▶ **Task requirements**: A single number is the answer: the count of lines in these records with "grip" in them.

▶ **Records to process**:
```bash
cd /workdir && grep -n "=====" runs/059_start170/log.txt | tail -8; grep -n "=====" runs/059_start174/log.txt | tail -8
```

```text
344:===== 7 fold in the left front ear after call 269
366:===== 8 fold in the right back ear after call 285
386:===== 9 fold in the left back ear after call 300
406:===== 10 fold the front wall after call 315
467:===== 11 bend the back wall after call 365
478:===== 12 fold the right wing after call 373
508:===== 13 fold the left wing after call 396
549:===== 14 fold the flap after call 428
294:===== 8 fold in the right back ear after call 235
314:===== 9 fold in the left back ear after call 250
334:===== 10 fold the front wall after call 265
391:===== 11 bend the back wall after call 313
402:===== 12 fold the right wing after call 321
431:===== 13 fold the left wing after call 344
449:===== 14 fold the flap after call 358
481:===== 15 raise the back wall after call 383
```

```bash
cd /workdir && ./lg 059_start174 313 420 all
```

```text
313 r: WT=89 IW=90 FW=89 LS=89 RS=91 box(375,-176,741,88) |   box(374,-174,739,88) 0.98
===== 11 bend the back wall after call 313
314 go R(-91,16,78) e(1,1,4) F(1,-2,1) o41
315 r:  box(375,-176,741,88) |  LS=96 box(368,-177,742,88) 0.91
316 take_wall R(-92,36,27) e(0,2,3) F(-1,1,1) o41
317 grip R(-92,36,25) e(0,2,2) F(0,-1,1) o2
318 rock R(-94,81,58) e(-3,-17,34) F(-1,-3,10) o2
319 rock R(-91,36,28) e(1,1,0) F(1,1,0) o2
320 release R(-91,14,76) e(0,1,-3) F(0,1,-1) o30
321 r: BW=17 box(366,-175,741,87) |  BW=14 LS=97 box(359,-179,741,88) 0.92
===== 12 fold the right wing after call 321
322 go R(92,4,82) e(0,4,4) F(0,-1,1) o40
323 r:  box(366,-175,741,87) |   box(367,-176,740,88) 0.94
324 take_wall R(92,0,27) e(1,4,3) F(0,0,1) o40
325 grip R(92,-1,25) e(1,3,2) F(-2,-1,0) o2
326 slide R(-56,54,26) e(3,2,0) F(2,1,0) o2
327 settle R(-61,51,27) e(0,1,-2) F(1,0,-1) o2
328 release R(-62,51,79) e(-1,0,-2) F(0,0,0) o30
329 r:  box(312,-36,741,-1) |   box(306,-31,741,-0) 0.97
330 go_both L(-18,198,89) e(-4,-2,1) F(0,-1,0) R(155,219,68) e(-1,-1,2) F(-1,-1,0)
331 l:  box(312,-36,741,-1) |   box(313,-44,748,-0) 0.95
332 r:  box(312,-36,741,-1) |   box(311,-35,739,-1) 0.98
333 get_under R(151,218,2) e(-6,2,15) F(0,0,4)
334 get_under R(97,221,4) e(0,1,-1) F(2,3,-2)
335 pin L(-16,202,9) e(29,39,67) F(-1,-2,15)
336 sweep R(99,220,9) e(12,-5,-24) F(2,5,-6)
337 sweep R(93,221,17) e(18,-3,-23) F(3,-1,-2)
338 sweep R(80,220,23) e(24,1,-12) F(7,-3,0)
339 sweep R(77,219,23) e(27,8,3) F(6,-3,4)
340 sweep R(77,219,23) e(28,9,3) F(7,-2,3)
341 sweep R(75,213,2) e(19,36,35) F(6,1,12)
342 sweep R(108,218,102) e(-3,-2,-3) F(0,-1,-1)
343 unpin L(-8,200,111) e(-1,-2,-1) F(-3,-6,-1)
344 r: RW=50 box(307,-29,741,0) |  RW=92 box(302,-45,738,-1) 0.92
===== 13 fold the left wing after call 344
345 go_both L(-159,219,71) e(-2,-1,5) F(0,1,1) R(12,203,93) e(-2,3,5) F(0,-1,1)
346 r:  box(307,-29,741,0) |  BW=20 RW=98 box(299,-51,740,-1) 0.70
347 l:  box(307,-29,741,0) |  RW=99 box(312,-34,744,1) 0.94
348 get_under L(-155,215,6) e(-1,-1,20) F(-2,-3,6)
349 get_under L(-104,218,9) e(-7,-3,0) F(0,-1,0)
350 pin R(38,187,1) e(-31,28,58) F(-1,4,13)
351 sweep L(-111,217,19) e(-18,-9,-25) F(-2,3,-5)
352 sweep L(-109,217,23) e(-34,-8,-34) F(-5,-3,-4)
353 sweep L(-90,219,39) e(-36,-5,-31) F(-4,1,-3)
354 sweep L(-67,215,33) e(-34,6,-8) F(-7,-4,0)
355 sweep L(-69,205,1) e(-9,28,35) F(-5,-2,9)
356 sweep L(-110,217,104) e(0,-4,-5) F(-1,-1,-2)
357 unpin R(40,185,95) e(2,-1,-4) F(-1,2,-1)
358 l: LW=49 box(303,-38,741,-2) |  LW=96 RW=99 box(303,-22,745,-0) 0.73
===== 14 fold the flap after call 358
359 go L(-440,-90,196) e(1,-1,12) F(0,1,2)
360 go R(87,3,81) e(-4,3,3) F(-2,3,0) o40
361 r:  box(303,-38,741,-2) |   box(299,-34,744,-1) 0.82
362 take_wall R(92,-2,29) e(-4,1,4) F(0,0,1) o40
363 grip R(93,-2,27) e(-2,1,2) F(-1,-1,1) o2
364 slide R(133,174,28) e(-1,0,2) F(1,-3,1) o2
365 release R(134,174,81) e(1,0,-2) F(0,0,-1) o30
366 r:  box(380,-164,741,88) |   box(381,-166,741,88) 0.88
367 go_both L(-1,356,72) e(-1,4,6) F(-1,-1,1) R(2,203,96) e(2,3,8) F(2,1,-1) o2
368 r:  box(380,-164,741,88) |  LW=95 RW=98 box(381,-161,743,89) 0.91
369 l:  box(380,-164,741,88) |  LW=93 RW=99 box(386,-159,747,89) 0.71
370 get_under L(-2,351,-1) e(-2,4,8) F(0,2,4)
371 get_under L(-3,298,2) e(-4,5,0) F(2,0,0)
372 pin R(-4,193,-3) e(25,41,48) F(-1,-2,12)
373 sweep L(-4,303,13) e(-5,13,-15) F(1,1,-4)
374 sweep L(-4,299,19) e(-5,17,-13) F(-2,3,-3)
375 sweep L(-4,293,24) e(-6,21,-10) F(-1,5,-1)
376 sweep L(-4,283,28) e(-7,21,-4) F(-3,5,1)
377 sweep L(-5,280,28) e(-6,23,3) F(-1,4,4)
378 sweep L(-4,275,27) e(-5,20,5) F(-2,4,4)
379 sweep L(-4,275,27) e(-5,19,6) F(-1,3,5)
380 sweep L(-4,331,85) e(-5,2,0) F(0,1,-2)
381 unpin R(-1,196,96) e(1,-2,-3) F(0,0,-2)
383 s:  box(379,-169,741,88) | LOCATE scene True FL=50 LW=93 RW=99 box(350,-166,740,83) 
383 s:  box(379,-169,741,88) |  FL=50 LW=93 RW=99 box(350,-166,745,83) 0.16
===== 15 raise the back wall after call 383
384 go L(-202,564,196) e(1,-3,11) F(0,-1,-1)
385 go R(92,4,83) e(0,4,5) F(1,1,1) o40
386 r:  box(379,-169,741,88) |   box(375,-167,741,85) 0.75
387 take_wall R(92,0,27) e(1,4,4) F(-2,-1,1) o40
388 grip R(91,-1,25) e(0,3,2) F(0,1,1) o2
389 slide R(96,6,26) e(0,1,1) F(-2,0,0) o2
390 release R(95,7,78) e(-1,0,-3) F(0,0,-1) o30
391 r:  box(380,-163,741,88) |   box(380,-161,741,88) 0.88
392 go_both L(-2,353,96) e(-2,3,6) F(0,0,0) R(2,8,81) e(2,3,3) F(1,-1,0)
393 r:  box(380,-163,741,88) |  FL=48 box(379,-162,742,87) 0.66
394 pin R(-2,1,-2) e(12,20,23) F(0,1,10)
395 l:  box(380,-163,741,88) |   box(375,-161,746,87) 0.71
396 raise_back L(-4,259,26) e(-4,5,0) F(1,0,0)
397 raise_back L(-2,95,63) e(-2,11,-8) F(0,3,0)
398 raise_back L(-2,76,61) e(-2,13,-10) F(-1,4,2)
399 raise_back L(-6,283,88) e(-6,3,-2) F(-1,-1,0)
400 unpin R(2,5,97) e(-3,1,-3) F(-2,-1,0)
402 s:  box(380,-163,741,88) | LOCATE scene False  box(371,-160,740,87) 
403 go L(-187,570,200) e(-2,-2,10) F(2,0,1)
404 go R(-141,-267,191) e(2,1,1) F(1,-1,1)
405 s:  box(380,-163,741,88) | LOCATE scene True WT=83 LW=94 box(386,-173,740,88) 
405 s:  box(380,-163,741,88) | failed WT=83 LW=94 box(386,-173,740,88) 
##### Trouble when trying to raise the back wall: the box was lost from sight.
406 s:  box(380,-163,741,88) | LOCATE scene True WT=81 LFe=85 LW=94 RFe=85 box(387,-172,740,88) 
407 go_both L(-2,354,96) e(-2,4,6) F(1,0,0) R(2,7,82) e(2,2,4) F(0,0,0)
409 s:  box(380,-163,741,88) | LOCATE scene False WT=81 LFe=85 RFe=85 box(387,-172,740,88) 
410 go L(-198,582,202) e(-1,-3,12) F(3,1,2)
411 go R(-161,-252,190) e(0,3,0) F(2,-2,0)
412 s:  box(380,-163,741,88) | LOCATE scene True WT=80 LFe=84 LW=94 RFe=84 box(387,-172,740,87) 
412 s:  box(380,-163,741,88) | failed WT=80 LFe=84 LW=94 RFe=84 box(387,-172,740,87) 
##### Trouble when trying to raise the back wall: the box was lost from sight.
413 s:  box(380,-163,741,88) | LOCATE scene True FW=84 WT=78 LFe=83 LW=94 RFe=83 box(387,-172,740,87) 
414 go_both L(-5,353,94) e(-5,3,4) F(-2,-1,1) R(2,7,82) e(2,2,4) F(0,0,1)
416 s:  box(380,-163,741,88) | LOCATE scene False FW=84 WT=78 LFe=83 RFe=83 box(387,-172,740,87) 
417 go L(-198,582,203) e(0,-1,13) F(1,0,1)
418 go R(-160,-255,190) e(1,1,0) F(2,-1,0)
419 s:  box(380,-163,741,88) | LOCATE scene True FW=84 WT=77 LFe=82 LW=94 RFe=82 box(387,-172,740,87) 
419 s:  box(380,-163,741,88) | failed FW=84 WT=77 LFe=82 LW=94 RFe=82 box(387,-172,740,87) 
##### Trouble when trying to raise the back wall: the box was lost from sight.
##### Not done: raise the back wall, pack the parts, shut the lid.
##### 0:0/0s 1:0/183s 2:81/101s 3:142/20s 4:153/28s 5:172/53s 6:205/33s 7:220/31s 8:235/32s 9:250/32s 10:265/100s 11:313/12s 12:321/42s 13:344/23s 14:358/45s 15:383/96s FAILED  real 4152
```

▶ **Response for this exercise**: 4